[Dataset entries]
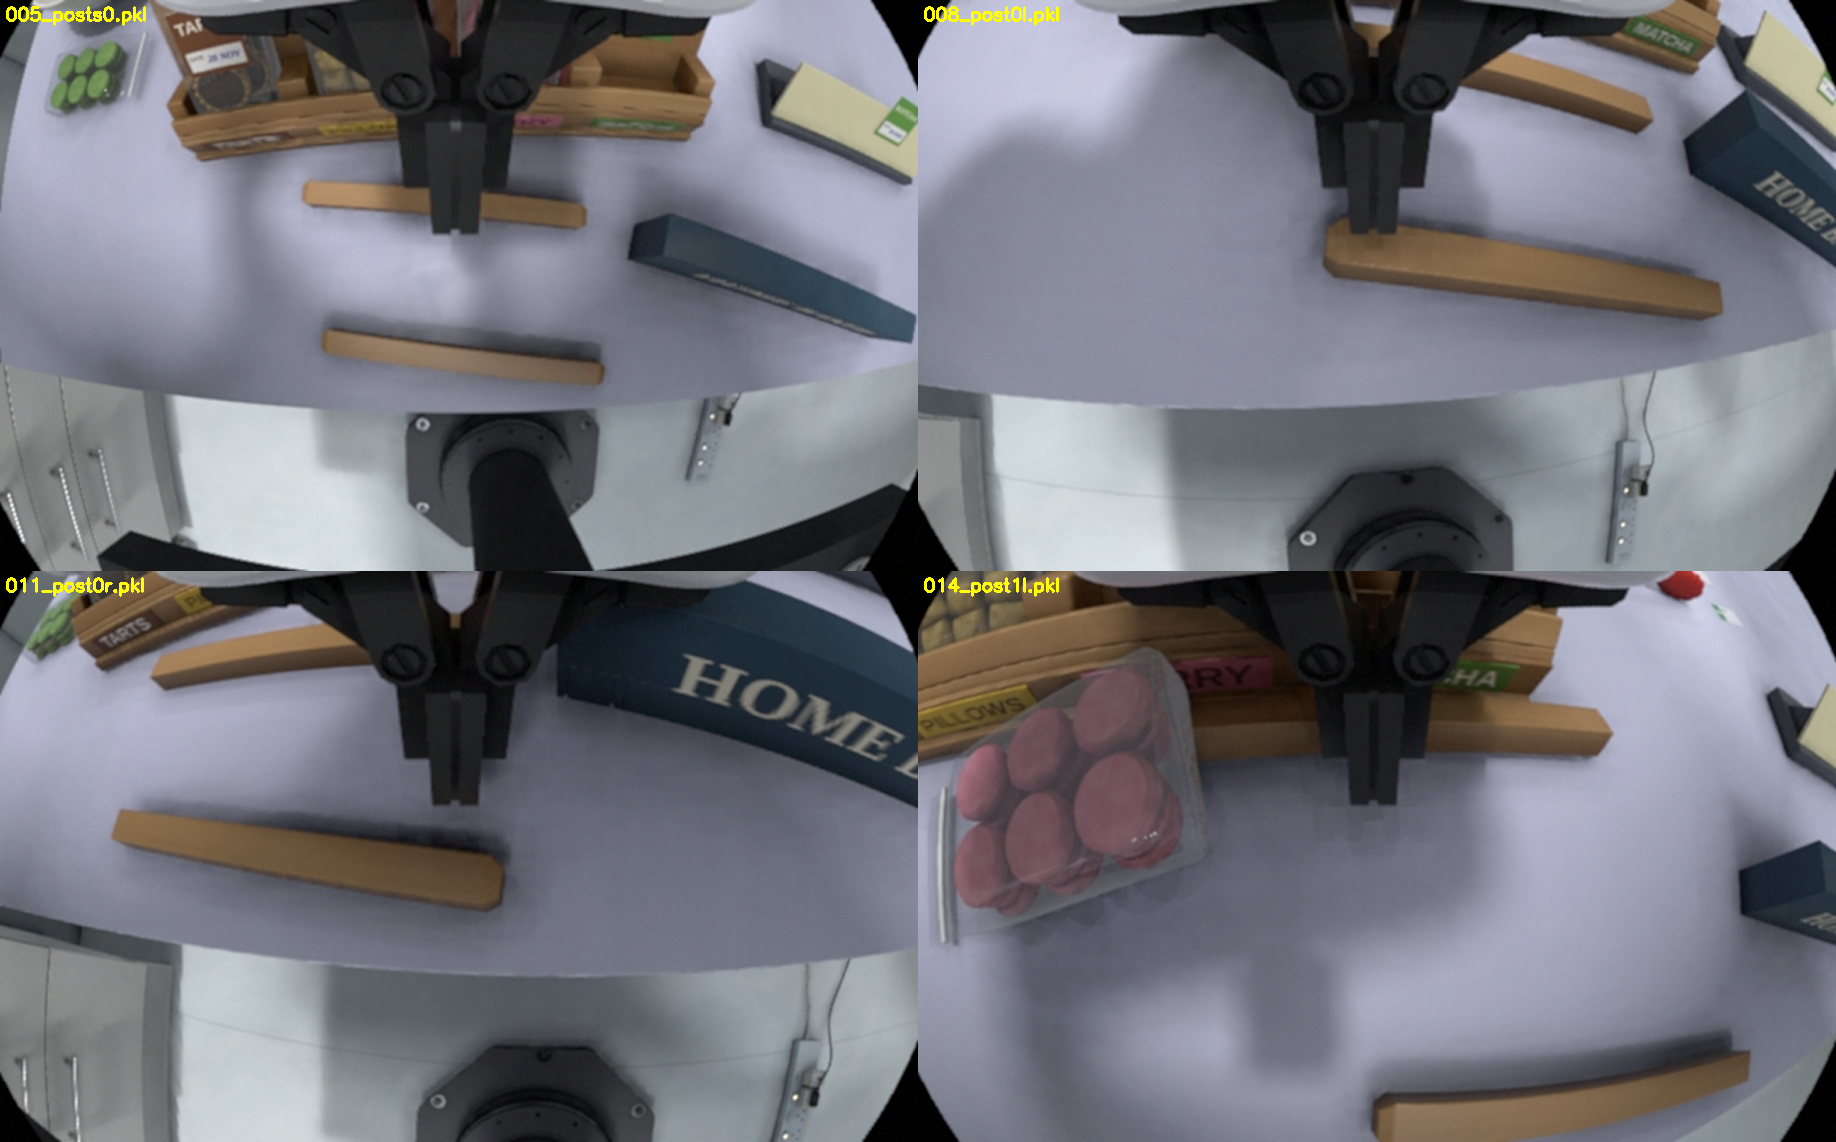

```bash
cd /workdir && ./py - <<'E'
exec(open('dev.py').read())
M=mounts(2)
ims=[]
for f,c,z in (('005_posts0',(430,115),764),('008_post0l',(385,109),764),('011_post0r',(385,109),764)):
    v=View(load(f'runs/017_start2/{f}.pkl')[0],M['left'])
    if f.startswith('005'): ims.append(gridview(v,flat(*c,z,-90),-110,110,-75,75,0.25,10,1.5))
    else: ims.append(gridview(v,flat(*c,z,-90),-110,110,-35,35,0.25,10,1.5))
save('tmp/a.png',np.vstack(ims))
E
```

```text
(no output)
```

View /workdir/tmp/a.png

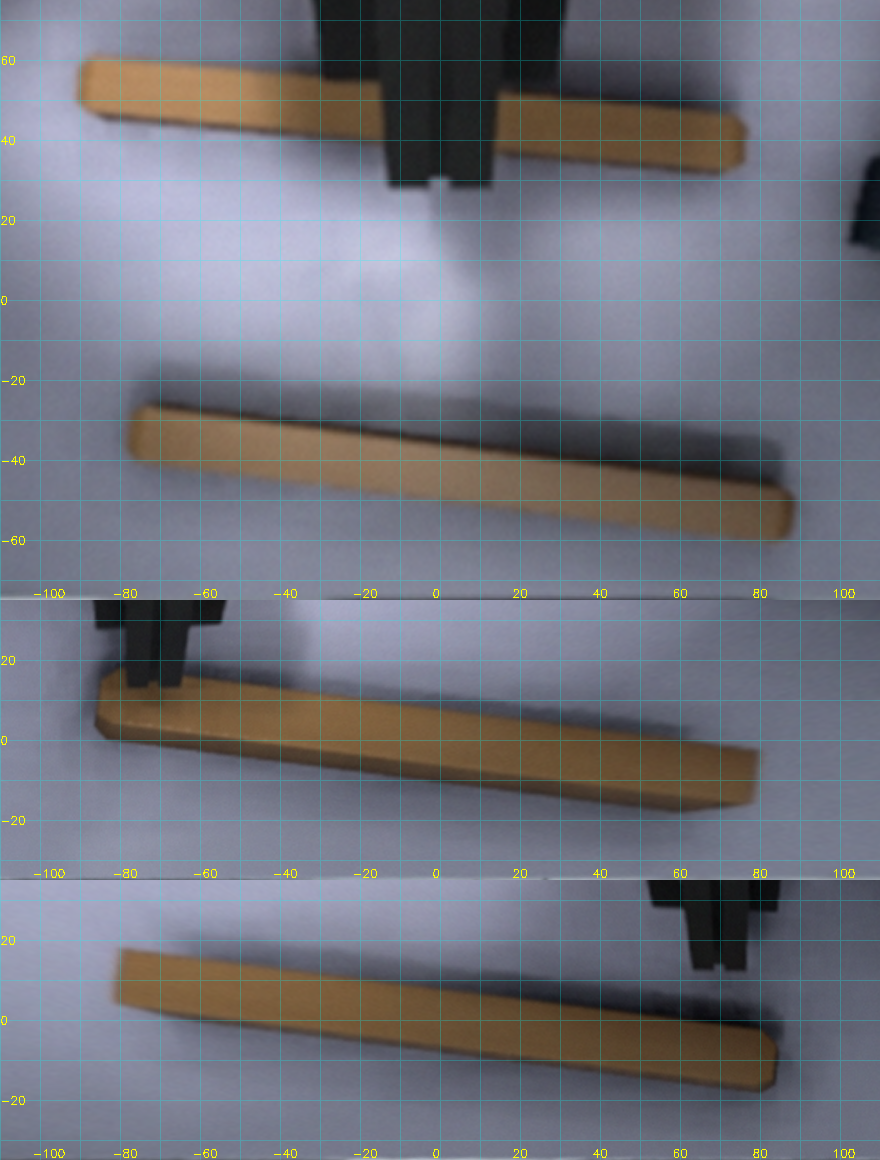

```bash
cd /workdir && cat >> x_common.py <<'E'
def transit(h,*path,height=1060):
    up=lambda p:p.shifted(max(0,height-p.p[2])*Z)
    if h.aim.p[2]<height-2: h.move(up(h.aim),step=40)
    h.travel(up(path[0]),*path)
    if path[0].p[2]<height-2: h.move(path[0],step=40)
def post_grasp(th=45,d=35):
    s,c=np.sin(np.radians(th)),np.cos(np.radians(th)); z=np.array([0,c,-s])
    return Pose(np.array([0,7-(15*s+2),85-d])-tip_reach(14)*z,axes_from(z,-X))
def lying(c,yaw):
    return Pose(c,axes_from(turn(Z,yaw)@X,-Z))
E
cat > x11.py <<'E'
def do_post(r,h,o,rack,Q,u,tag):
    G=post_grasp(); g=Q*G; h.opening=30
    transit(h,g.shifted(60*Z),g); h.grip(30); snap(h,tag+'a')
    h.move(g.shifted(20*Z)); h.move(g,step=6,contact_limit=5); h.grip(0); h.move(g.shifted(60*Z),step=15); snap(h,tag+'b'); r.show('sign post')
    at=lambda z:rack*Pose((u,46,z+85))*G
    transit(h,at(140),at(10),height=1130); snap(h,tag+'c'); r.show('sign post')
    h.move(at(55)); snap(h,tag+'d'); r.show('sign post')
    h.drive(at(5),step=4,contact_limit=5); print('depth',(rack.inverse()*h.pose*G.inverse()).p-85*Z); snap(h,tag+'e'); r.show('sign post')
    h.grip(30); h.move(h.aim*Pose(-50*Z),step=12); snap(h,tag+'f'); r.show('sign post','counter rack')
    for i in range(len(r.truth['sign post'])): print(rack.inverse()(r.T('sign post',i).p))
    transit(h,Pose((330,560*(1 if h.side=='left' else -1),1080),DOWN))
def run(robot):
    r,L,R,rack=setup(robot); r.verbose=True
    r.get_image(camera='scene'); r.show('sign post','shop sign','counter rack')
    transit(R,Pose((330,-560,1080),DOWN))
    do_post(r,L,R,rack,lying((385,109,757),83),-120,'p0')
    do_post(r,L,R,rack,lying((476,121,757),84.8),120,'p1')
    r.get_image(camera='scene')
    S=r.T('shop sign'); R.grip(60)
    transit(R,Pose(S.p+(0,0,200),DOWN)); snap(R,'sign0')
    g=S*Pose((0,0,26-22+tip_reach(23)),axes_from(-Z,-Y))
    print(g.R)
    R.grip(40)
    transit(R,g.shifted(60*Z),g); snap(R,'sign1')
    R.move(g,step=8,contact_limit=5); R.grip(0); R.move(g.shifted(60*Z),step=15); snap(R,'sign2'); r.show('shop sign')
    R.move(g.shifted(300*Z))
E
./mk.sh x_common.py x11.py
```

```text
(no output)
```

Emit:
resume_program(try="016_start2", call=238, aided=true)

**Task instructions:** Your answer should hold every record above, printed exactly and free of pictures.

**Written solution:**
```bash
cd /workdir && ./py - <<'E'
exec(open('dev.py').read())
M=mounts(2)
ims=[]
for f,c,z in (('005_posts0',(430,115),764),('008_post0l',(385,109),764),('011_post0r',(385,109),764)):
    v=View(load(f'runs/017_start2/{f}.pkl')[0],M['left'])
    if f.startswith('005'): ims.append(gridview(v,flat(*c,z,-90),-110,110,-75,75,0.25,10,1.5))
    else: ims.append(gridview(v,flat(*c,z,-90),-110,110,-35,35,0.25,10,1.5))
save('tmp/a.png',np.vstack(ims))
E
```

```text
(no output)
```

View /workdir/tmp/a.png


```bash
cd /workdir && cat >> x_common.py <<'E'
def transit(h,*path,height=1060):
    up=lambda p:p.shifted(max(0,height-p.p[2])*Z)
    if h.aim.p[2]<height-2: h.move(up(h.aim),step=40)
    h.travel(up(path[0]),*path)
    if path[0].p[2]<height-2: h.move(path[0],step=40)
def post_grasp(th=45,d=35):
    s,c=np.sin(np.radians(th)),np.cos(np.radians(th)); z=np.array([0,c,-s])
    return Pose(np.array([0,7-(15*s+2),85-d])-tip_reach(14)*z,axes_from(z,-X))
def lying(c,yaw):
    return Pose(c,axes_from(turn(Z,yaw)@X,-Z))
E
cat > x11.py <<'E'
def do_post(r,h,o,rack,Q,u,tag):
    G=post_grasp(); g=Q*G; h.opening=30
    transit(h,g.shifted(60*Z),g); h.grip(30); snap(h,tag+'a')
    h.move(g.shifted(20*Z)); h.move(g,step=6,contact_limit=5); h.grip(0); h.move(g.shifted(60*Z),step=15); snap(h,tag+'b'); r.show('sign post')
    at=lambda z:rack*Pose((u,46,z+85))*G
    transit(h,at(140),at(10),height=1130); snap(h,tag+'c'); r.show('sign post')
    h.move(at(55)); snap(h,tag+'d'); r.show('sign post')
    h.drive(at(5),step=4,contact_limit=5); print('depth',(rack.inverse()*h.pose*G.inverse()).p-85*Z); snap(h,tag+'e'); r.show('sign post')
    h.grip(30); h.move(h.aim*Pose(-50*Z),step=12); snap(h,tag+'f'); r.show('sign post','counter rack')
    for i in range(len(r.truth['sign post'])): print(rack.inverse()(r.T('sign post',i).p))
    transit(h,Pose((330,560*(1 if h.side=='left' else -1),1080),DOWN))
def run(robot):
    r,L,R,rack=setup(robot); r.verbose=True
    r.get_image(camera='scene'); r.show('sign post','shop sign','counter rack')
    transit(R,Pose((330,-560,1080),DOWN))
    do_post(r,L,R,rack,lying((385,109,757),83),-120,'p0')
    do_post(r,L,R,rack,lying((476,121,757),84.8),120,'p1')
    r.get_image(camera='scene')
    S=r.T('shop sign'); R.grip(60)
    transit(R,Pose(S.p+(0,0,200),DOWN)); snap(R,'sign0')
    g=S*Pose((0,0,26-22+tip_reach(23)),axes_from(-Z,-Y))
    print(g.R)
    R.grip(40)
    transit(R,g.shifted(60*Z),g); snap(R,'sign1')
    R.move(g,step=8,contact_limit=5); R.grip(0); R.move(g.shifted(60*Z),step=15); snap(R,'sign2'); r.show('shop sign')
    R.move(g.shifted(300*Z))
E
./mk.sh x_common.py x11.py
```

```text
(no output)
```

Emit:
resume_program(try="016_start2", call=238, aided=true)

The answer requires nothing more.